BRIEF DESCRIPTION OF THE DRAWINGS
[0018] The invention will now be explained in more detail with
reference to drawings, of which:
[0019] FIG. 1 shows a conventional cast iron twin flow turbine
housing in perspective view,
[0020] FIG. 2 shows a twin flow turbine housing according to the
invention, in the same view,
[0021] FIG. 3 shows a section parallel to the axis of a housing
according to FIG. 2, and
[0022] FIG. 4 shows a section perpendicular to the axis according
to FIG. 2.
DETAILED DESCRIPTION
[0023] FIG. 1 shows a conventional twin flow turbine housing for a
turbocharger. Such twin housings are used in relatively powerful
engines and serve for separating the exhaust gases of one group of
cylinders from the exhaust gases of another group of cylinders.
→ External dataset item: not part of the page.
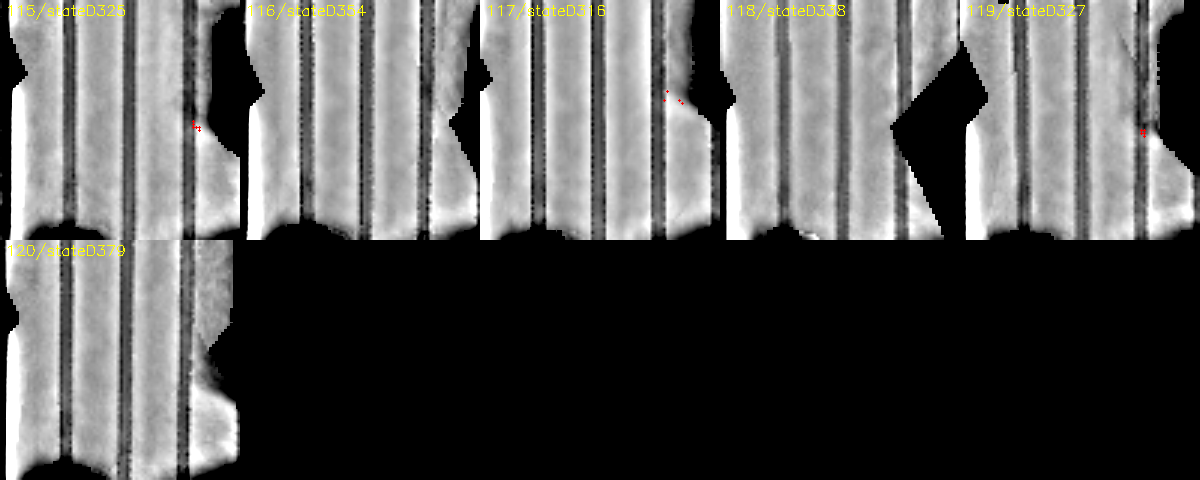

[0024] In a four-stroke engine, it is known that a cylinder can
have a plurality of valves and that these valves are subject to a
specific opening and closing cycle controlled, for example, by the
camshaft, different exhaust valves of the same cylinder opening at
different times in order to allow gases to flow out under different
pressure.
[0025] In the case of multicylinder engines, there will therefore
be phases in which, for example, a high-pressure exhaust valve of a
cylinder is open at the same time as a low-pressure exhaust valve
of another cylinder, both valves releasing exhaust gases into the
same manifold to the turbocharger. The result of this is that gases
of the high-pressure exhaust valve may flow back into the cylinder
whose low-pressure exhaust valve is open at the same time,
something which must be avoided.
[0026] FIG. 1 is a computer drawing of a known modern twin flow
turbine housing 1 for the two separate intake channels 2 and 3 to a
single turbine wheel which is not shown, which corresponds, as has
been explained above, to an embodiment of turbochargers for more
powerful engines.
[0027] The entire housing is made of cast iron, and clearly evident
are the two spiral intake channels 2 and 3, which have outer
contours 2' and 3' completely separated from one another up to the
gap 1', and of course also separate, exhaust gas-carrying
interiors, which lead radially to the single annular gap 1' and
thereby to one and the same turbine wheel which lies radially
inside the annular gap 1' and is not shown. Such a housing is
relatively complicated simply from the point of view of the casting
process and, also with respect to its weight, is by no means
optimally adapted to present-day requirements for fuel efficiency,
nor to the abovementioned requirement for optimum catalysis of the
exhaust gases. The housing according to FIG. 1 also contains a
bypass which can be closed by means of a valve 19.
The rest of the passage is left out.